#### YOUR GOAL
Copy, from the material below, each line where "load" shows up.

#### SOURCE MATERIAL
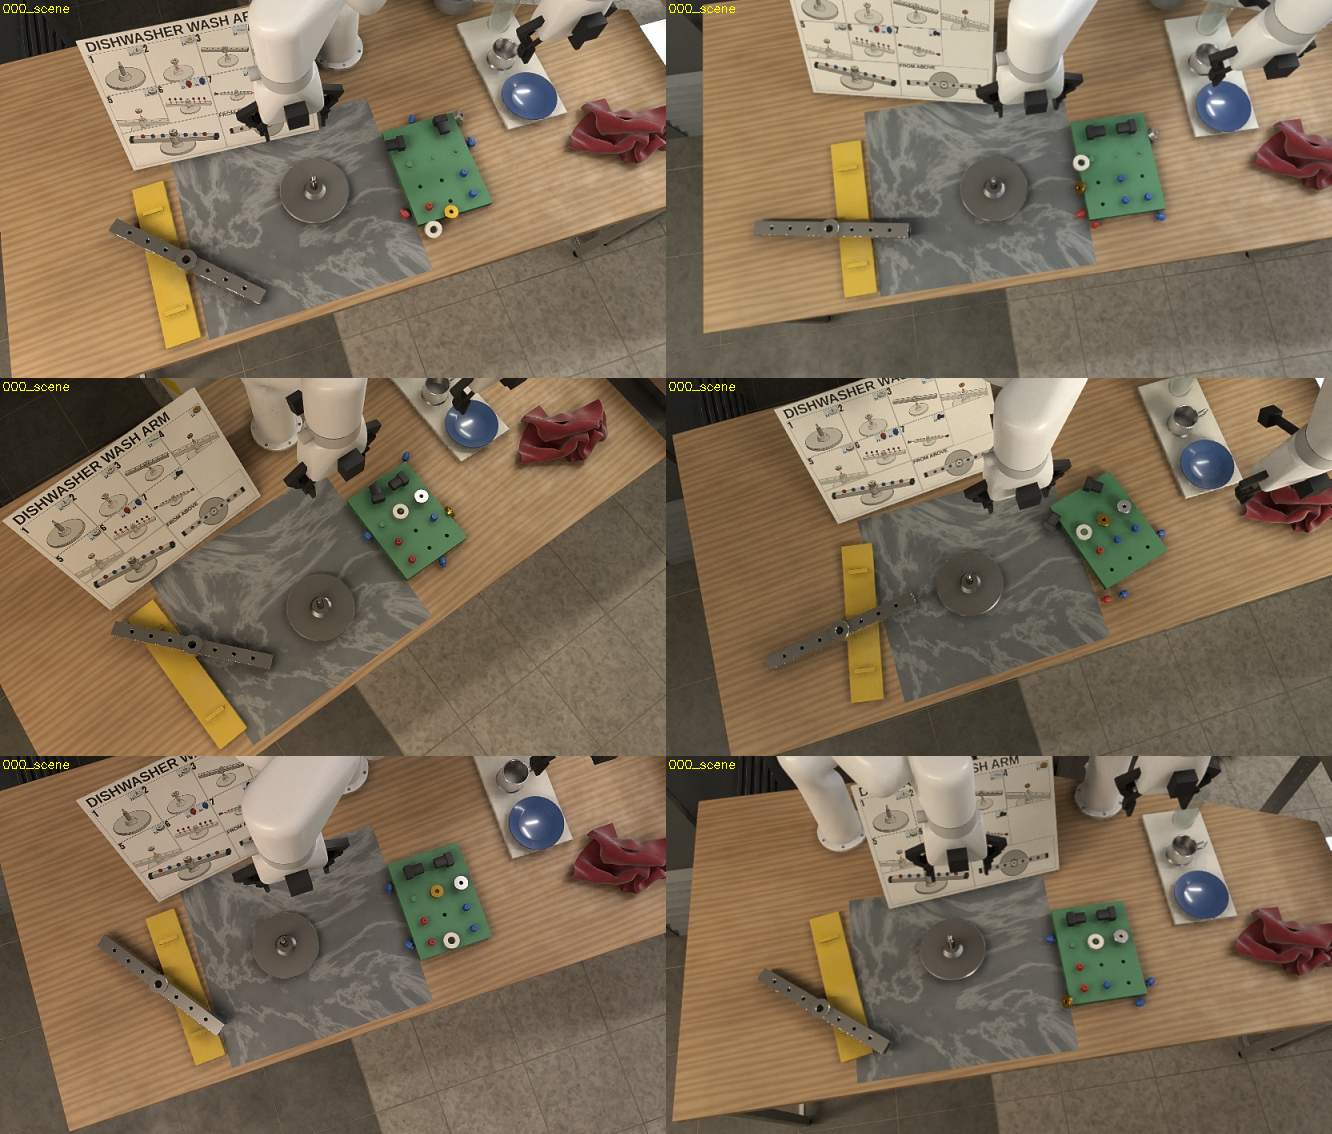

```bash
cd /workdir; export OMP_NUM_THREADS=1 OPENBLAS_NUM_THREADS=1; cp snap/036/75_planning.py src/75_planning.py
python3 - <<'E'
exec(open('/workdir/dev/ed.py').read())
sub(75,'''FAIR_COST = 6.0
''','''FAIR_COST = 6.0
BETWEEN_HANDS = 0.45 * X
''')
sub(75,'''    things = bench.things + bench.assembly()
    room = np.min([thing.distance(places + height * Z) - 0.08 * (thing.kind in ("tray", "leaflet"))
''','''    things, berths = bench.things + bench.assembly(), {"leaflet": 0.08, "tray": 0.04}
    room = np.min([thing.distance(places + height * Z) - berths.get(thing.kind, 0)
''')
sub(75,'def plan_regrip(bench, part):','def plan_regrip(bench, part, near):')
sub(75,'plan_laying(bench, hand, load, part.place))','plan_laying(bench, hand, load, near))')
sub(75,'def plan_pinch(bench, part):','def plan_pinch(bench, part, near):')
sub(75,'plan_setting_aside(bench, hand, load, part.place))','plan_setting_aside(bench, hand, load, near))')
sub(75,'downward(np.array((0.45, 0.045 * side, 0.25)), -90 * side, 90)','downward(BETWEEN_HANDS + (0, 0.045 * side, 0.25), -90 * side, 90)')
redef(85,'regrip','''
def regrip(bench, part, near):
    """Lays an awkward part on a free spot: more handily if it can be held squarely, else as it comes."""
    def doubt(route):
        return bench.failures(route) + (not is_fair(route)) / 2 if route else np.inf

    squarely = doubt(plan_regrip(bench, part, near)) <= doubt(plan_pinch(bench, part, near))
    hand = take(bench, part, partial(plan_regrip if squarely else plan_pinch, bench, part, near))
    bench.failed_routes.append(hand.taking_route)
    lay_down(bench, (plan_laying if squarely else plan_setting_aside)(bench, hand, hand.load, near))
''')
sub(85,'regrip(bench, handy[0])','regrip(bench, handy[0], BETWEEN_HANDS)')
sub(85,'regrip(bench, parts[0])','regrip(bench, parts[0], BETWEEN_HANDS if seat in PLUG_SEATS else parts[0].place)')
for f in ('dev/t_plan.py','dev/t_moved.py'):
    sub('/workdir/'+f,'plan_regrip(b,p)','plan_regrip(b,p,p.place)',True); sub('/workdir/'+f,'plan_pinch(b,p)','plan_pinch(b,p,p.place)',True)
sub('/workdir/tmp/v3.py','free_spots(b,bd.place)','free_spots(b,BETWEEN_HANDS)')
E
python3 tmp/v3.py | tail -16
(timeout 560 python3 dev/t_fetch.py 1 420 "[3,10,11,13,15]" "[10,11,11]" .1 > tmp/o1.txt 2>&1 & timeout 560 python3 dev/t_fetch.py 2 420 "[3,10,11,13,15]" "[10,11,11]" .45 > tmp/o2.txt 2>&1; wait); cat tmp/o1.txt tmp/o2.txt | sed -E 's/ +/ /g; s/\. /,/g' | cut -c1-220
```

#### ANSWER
sub(75,'plan_laying(bench, hand, load, part.place))','plan_laying(bench, hand, load, near))')
sub(75,'plan_setting_aside(bench, hand, load, part.place))','plan_setting_aside(bench, hand, load, near))')
    lay_down(bench, (plan_laying if squarely else plan_setting_aside)(bench, hand, hand.load, near))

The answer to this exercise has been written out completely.